Simplification of EU/UK drug product batch release process

                                                                 - Ganadhish Kamat

As per Annex 16 of EU Guidelines for Good Manufacturing Practice for Medicinal Products for Human and Veterinary Use, each lot of drug product has to go through QP release process in EU. Similar procedure exists in UK. As per this guideline QP is responsible for ensuring that each individual batch has been manufactured and checked in compliance with laws in force in the Member State where certification takes place, in accordance with the requirements of the marketing authorisation (MA) and with Good Manufacturing Practice (GMP). For the batches manufactured outside EU/UK, apart from above requirement, QP has to ensure that storage conditions have been maintained during transportation and each batch has to be fully tested in a Member state. After the prescribed timeline in Brexit agreement, separate testing will be required in UK and EU. Of course while QP is responsible for the batch release, overall responsibility of ensuring quality and compliance lies with Marketing Authorization Holder.

It has been well accepted fact that quality of the product cannot be assured by testing but same has to be built in the design and assured by implementing appropriate controls in the manufacturing process. So, the major steps contributing to the quality of the drug product are Product development and manufacturing (including packaging). ICH Q8 (QbD) and current guideline on Process validation require that all the variables related to materials and process are well understood and appropriate control strategy is established during design stage to ensure quality of the product throughout the shelf-life. The adequacy of these controls and the capability of the process is verified during process performance qualification stage.  Continued process verification ensures that process remains within control throughout the product lifecycle. Manufacturing process also involves various in-process checks and monitoring steps to assure that the process steps remain under control throughout the batch. With all these controls in place, the end product testing which is performed on a small sample taken from the batch is mere formality to confirm that the product meets the specification. Level of assurance provided by such testing is quite insignificant because of the small sample size used in various tests irrespective of the batch sizes which can be as high as few million units. Sample sizes for different tests performed on the drug product are indicated below –

·        Assay (content of drug in the product) – 10 to 20 units

·        Uniformity of dosage form – 10 units

·        Dissolution rate – 6 units

·        Related substances – Powder equivalent to 1- 5 units

·        Sterility testing – 20 units

Out of the above tests, least assurance is provided by sterility test. For instance, if a batch of 10,000 units has 10 non-sterile units, there is 98% probability that batch will pass the sterility test.

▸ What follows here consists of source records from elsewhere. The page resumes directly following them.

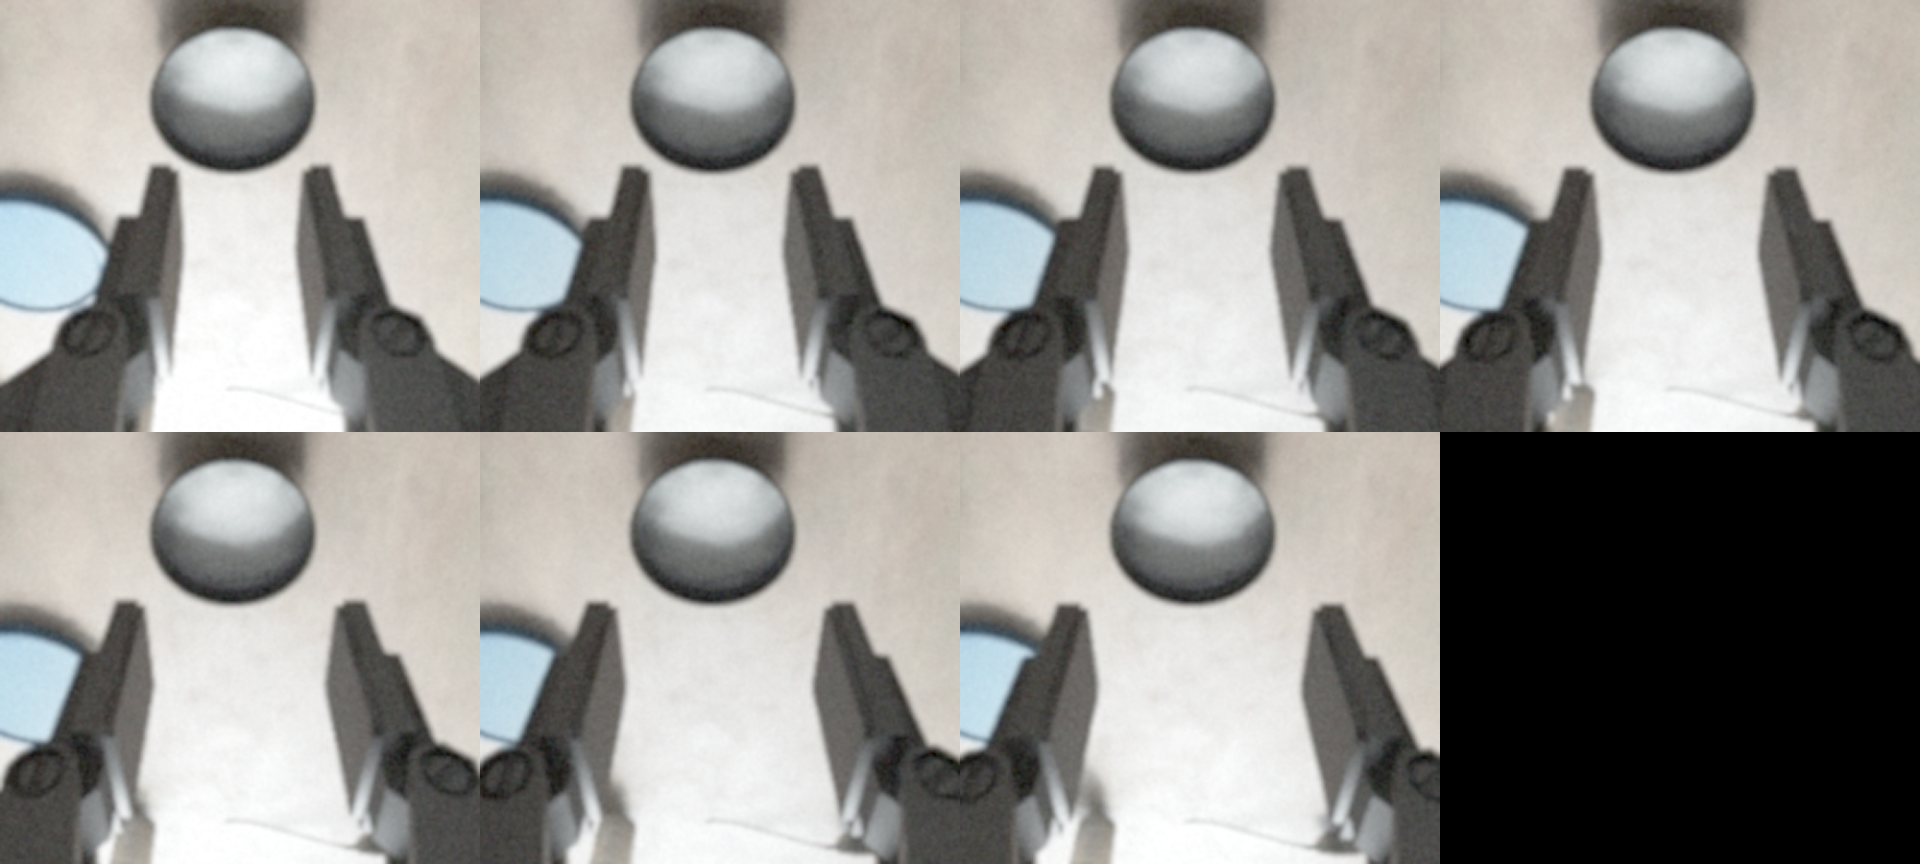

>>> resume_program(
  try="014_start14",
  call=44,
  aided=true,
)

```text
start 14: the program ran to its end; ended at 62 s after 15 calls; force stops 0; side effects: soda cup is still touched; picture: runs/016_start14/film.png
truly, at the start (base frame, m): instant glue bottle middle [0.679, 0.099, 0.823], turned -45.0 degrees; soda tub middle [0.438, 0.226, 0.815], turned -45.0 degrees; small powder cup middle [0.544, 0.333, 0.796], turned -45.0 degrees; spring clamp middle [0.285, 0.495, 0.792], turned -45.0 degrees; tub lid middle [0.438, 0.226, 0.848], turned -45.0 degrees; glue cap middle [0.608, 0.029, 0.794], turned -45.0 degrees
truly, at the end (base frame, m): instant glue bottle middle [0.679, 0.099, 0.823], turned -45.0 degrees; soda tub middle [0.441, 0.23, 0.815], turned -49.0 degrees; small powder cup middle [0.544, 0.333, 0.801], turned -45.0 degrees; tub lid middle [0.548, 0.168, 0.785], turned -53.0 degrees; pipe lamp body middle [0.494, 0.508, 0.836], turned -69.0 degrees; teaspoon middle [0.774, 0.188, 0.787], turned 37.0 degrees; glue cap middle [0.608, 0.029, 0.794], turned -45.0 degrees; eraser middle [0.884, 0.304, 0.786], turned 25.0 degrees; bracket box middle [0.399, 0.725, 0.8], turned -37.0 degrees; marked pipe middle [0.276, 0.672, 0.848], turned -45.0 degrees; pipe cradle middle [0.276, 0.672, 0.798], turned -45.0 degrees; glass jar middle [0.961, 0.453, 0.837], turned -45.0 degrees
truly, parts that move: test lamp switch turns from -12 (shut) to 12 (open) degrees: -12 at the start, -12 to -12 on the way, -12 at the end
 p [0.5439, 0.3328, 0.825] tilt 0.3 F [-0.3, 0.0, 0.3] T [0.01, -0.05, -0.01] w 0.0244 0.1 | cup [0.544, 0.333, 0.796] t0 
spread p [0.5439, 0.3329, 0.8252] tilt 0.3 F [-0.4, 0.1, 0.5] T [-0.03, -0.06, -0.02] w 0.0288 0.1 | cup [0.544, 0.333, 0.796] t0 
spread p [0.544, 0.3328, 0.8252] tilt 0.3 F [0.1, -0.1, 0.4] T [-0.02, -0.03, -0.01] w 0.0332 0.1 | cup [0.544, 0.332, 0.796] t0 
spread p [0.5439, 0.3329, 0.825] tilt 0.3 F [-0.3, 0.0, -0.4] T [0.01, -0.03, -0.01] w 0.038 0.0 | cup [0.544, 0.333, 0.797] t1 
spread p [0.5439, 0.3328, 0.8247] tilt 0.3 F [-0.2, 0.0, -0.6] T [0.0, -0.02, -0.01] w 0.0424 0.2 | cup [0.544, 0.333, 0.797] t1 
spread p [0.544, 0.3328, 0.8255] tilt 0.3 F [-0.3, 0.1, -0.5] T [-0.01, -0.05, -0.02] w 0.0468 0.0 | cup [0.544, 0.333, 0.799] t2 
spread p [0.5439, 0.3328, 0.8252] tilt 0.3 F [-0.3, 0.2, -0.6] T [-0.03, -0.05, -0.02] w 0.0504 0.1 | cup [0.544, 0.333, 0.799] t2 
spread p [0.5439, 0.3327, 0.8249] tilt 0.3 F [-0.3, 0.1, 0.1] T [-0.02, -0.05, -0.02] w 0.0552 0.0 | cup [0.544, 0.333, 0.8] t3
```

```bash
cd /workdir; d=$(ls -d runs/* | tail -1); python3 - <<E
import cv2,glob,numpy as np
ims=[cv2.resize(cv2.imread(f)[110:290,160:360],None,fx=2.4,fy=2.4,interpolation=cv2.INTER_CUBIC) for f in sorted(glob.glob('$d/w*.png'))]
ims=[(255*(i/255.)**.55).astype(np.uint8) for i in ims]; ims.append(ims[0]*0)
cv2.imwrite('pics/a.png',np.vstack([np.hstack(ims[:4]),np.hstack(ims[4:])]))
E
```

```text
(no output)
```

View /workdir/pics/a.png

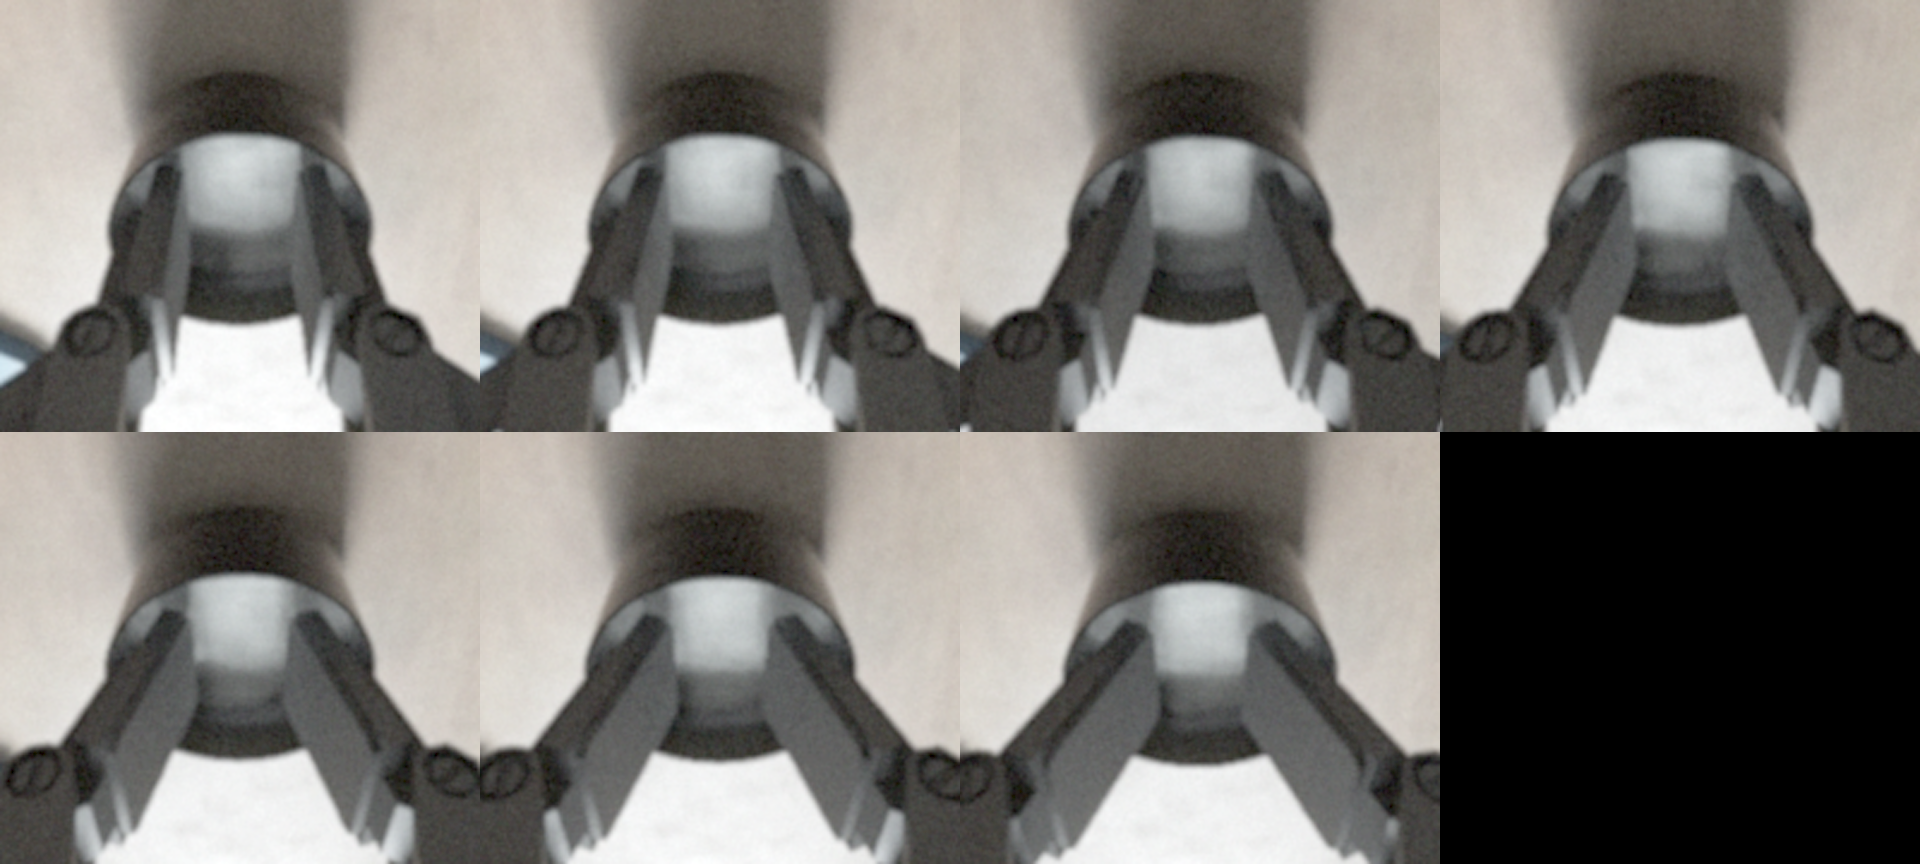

In spite of all these limitations in the end product testing and in spite of the fact that each batch is tested by the manufacturer prior to release, performing the testing again in EU member state is a non-value adding step. Apart from the testing cost, it results in delay of release of batches anywhere from 15days to few months after the shipment reaches EU/UK. The testing cost per batch ranges from around 1500 Euros to 4000 Euros per batch depending upon the type of the product and the test involved. Apart from the batch testing cost, there is significant amount of set up cost related to analytical method transfer, supply of standards, columns etc. All these costs get added to the cost of medicines and are finally borne by the patients without getting any additional benefit.

When EMEA / MHRA can trust manufactures to perform major quality contributing steps of development and manufacturing, there is no reason not to trust them for minor step of end product testing. EMEA / MHRA perform periodic audits of all the manufacturing sites and these audits cover the review of laboratory systems and controls. With implementation of Annex 11 requirements in the QC laboratories, there is high level of assurance about the analytical results generated by the manufacturer and there is no reason not to believe them when all other data related to development and manufacturing is believed. It may be noted that India exports medicines to countries all over the world, with nearly 50% exports going to USA. No other countries have such requirement of testing each batch before release.

The requirement of performing testing in member state might have been put in place earlier due to absence of mature quality systems, lack of good distribution systems and lack of controls like Annex 11. Now with improvement is all these aspects time has come to eliminate this non-value adding step in QP release so that citizens in EU & UK can get faster access to high quality medicines at lower cost.